Warren Sanderson, a professor at the Department of Economics at Stony Brook University who understands how micro and macro research is executed, explained how the word “Hispanic” is obstructing when studying complex topics, and is really only useful when researchers are tight on time or resources.
Sanderson said the term Hispanic is useful when gathering data on broad subjects, like population, because it is “less expensive”. This means that it costs the researchers less time and effort to complete a study because it links outcomes to a single term. Unfortunately, the economic use of the term leads to skews in research that relies on more specific categorization.
For example, studying diabetes rates in a Hispanic population would suffer from using the word “Hispanic” because a Cuban family of four may incorporate more sugar into their diet than a Bolivian widow. This could be due to income differences, culture, etc. In this case the word Hispanic groups two drastically different people under the same umbrella.
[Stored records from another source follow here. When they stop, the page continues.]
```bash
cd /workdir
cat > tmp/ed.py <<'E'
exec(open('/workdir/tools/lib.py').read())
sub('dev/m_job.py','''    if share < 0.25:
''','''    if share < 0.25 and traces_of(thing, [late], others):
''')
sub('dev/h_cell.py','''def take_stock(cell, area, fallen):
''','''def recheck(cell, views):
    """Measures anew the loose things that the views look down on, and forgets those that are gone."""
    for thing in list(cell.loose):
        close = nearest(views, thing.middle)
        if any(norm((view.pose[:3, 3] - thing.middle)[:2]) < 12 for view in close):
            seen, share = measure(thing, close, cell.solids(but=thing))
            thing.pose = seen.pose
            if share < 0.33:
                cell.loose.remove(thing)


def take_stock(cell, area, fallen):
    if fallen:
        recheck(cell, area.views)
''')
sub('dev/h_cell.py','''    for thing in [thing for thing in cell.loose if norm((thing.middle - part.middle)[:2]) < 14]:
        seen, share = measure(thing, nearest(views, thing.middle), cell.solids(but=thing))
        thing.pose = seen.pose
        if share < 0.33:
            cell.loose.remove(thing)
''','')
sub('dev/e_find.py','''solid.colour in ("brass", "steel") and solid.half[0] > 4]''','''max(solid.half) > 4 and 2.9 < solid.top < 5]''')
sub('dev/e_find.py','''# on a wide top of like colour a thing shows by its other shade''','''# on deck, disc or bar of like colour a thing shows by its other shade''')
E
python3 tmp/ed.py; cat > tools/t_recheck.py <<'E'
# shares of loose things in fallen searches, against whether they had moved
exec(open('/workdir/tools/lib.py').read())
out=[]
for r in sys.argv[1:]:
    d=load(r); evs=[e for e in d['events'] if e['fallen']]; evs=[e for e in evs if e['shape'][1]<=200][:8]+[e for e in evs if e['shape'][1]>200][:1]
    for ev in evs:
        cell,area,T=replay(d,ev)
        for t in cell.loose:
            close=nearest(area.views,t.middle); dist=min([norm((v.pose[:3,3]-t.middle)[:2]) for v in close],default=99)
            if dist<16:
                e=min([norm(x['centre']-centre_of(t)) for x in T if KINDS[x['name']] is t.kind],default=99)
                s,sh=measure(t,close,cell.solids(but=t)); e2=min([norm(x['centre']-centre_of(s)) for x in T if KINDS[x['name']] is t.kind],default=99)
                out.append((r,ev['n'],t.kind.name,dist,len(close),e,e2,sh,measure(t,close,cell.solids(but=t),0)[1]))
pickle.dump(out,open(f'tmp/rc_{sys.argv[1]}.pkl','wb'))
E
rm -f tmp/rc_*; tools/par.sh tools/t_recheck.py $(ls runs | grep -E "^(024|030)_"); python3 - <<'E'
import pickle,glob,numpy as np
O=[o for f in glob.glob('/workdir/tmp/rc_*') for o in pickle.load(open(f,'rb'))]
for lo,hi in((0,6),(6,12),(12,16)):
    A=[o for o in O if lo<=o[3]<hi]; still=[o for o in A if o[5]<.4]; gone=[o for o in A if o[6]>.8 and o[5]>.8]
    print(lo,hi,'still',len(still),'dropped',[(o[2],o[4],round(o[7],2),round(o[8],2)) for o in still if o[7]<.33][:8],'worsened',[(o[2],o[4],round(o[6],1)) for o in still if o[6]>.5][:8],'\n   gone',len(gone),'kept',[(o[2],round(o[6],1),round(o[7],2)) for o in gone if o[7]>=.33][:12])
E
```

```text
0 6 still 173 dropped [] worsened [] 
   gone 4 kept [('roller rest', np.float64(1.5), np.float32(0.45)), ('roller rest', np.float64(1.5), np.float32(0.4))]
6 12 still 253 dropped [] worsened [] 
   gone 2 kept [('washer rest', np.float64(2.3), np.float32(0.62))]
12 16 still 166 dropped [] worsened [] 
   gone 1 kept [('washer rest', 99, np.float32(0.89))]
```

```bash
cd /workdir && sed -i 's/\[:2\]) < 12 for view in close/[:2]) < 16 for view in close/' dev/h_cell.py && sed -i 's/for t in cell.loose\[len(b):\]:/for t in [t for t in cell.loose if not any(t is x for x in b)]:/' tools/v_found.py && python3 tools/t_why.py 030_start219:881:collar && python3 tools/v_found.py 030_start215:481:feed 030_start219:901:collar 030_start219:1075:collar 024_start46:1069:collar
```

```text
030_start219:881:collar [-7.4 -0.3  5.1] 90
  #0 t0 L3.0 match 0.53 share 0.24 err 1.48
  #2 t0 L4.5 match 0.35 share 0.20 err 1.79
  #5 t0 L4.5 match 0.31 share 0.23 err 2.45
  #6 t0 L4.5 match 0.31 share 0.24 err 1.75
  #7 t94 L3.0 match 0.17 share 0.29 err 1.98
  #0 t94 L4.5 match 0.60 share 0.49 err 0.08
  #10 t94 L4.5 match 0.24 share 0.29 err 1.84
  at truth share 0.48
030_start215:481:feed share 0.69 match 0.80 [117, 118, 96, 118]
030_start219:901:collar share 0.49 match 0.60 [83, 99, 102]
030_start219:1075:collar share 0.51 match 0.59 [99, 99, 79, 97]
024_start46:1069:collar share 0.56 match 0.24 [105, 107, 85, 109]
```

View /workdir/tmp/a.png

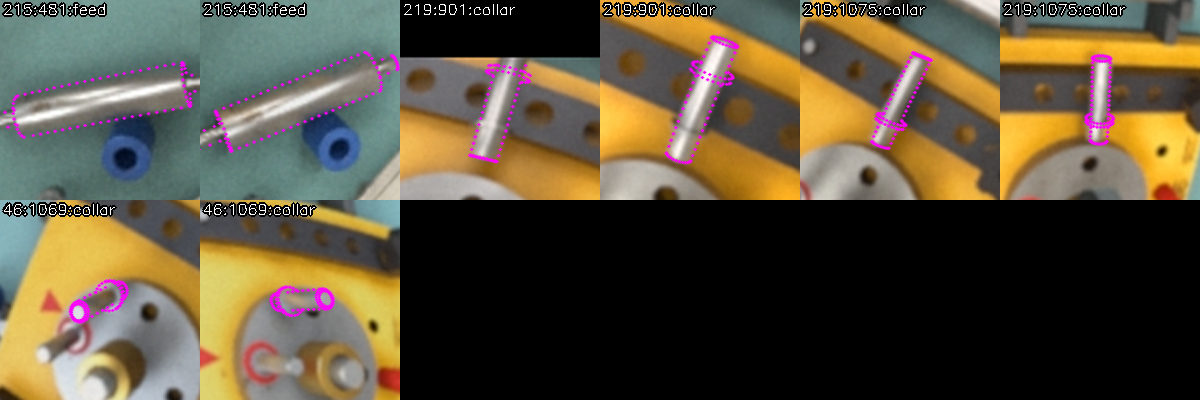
This could lead to inaccurate data that brings unnecessary or negative changes if taken seriously by policy makers or other officials.
But the word “Hispanic” should bring the community together, right ? Doesn’t it unite all Spanish-speaking people into one large family besides when the FIFA World Cup is on?
“I don’t think that it unites people”, said Lynda Perdomo-Ayala, department administrator in the Department of Pharmacological Sciences in Stony Brook University’s School of Medicine, who serves as the Hispanic Heritage Month Lead Chair at Stony Brook University.
Perdomo-Ayala grew up in a time when being Hispanic meant being a family that pushed for equality and justice, but now lives in a time when it means little to nothing.
“If it united people, we would have a stronger presence,” said Perdomo-Ayala. “We certainly have the numbers, but we never see any action because your generation has been ingrained with biases against other Hispanics already, so there is no cooperation.”
I thought hard about what Lynda told me after I left her office. Hispanics seemed to get along well when given a bird’s-eye-view, but then I remembered another side to growing up in Corona, Queens. I remembered the fights that broke out when someone called a Dominican a Puerto Rican, or when a Bolivian made fun of a Mexican who had trouble reading the definition of photosynthesis out loud in class. It started to make sense.